設定できたら vboxweb-mod.service
を起動・有効化してください。
RemoteBox から vboxweb サービスに接続
RemoteBox を開いて Connect
ボタンをクリックしてください。以下の接続情報を指定:
URL: http:<your server ip>:18083 Username: vbox Password: <password recorded earlier>
ログイン後 File -> Connection Profiles
から新しい接続プロファイルを作成することで接続を楽にすることができます。
トラブルシューティング
サーバーに接続する際に問題が発生する場合、まずサービスが動作しているかどうか確認してください。
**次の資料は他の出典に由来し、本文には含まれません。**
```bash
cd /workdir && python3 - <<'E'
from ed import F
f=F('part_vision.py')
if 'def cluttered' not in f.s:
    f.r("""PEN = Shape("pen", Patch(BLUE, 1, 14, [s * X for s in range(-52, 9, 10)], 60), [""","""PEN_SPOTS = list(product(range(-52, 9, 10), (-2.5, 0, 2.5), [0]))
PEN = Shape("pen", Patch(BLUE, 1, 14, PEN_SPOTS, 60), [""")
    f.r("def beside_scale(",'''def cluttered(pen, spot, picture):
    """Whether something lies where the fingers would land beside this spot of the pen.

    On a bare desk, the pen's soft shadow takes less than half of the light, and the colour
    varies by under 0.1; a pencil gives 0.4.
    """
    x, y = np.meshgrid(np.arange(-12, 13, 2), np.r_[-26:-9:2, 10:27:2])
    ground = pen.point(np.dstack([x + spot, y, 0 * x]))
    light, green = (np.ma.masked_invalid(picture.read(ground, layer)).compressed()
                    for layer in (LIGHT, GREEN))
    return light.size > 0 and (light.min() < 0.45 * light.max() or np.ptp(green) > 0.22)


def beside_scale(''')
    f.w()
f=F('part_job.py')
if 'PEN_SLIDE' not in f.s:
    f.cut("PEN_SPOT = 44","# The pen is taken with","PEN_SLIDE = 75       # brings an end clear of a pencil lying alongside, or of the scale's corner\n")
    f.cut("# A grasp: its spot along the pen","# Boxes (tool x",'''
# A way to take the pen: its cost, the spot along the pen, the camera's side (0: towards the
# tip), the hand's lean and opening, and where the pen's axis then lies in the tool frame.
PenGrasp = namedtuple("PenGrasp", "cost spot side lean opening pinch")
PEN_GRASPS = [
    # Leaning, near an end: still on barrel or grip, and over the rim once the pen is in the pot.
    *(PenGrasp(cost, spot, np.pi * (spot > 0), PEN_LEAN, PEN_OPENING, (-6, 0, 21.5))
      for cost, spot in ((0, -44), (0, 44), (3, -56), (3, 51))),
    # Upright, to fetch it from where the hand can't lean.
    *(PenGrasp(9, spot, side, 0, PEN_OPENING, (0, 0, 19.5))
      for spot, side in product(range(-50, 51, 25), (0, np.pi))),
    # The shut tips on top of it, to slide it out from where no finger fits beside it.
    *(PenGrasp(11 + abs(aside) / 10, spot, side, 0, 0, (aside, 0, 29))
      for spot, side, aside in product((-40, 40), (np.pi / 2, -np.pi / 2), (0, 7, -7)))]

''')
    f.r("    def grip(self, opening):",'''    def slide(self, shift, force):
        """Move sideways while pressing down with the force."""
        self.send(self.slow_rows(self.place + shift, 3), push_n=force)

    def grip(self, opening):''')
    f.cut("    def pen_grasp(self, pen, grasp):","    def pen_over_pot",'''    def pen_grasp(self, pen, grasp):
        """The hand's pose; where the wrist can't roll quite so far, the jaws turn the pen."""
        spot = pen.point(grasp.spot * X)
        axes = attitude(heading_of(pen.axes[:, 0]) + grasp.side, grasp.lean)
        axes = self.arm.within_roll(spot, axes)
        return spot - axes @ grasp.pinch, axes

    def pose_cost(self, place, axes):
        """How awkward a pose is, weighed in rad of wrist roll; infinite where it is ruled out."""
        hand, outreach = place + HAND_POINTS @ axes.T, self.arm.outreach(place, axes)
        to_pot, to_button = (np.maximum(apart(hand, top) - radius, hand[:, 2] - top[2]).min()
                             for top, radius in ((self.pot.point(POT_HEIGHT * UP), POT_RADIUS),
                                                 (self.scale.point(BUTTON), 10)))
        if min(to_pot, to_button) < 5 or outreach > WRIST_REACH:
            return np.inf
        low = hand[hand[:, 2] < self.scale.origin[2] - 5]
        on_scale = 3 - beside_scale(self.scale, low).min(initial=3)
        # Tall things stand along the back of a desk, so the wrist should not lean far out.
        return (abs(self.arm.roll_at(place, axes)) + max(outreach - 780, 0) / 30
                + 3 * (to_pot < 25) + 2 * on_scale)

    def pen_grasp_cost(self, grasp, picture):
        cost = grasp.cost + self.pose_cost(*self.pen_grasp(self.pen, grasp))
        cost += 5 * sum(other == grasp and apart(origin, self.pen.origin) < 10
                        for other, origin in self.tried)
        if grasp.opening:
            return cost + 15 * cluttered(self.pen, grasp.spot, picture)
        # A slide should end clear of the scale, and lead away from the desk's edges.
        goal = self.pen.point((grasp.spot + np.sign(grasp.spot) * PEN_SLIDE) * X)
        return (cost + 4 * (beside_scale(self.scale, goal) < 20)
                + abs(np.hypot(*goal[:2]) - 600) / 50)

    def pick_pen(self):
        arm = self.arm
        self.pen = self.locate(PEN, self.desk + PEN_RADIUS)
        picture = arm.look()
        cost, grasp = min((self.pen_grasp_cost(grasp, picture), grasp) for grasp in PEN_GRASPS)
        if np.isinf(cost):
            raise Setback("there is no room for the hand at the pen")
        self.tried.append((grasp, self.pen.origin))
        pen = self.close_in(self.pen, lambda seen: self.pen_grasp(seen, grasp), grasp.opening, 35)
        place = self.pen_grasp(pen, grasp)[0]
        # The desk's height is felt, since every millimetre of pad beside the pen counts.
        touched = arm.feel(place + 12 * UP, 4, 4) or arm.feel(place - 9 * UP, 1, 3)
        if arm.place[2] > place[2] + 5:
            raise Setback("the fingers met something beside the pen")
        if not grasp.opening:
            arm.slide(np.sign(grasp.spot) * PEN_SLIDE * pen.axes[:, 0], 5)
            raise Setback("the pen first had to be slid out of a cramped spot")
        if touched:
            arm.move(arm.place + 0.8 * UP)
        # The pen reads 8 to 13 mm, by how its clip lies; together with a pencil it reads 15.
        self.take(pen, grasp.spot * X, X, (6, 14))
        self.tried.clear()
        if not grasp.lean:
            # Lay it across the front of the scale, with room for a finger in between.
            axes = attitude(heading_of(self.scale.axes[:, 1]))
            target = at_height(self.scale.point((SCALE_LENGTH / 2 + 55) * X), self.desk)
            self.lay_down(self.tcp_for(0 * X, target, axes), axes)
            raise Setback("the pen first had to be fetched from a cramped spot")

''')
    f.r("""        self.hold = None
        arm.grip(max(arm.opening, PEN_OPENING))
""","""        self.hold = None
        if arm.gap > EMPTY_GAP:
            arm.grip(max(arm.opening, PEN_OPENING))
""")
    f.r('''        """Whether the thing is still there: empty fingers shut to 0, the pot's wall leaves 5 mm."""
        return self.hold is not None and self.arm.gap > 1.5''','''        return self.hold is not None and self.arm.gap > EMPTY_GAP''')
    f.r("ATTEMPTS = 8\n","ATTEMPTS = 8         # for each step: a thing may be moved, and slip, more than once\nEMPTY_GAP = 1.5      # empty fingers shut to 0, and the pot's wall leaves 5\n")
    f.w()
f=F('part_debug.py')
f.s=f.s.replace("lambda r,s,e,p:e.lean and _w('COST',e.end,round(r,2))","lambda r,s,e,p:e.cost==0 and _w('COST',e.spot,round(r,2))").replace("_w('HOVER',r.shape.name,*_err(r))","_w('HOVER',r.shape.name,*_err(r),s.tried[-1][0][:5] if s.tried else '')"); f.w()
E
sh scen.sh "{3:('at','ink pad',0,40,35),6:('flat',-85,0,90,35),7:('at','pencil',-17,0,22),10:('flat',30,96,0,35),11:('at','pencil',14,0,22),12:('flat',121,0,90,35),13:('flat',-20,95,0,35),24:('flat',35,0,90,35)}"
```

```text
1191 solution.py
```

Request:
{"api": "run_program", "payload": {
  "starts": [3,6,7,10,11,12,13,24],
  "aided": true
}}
サーバーのコンソールで以下のコマンドを実行:
# systemctl status vboxweb-mod.service
動作していないと出力される場合、journalctl
でログを確認してください。logfile
を設定していた場合、vboxweb サービスのログファイルを確認してください。
たとえ詳細にログ出力するように設定していても、vboxweb は原因がそれと分かるような情報を与えてくれないときがあります。そのような場合、vbox
になってからコマンドラインで vboxwebsrv
を実行してください。
# su vbox
vboxwebsrv を手動で起動:
$ /usr/bin/vboxwebsrv --pidfile /run/vboxweb/vboxweb.pid --host <your server ip>
--background
と --logfile
ディレクティブは指定しません。サービスが起動する場合、問題はログファイルのパーミッションかもしれません。起動したままにしてクライアントから RemoteBox で接続できるか確認してください。
接続できない場合、Ctrl-c
でサービスを停止して --background
ディレクティブを付けて起動してみてください。そして netstat などを使って vboxwebsrv がポート 18083 を listen しているかどうか確認してください。別のポートが使われている場合、そのポートを使って RemoteBox で接続してください。
別の原因としてはサーバーやクライアントのファイアウォールが考えられます。
以下のエラーメッセージが表示される場合:
vboxwebsrv: error: failed to initialize COM! hrc=NS_ERROR_FAILURE
ホームディレクトリに 'vbox' ユーザーから書き込みできるか確認してください。また、~/.config/VirtualBox
ファイルが作成されているかも確認してください。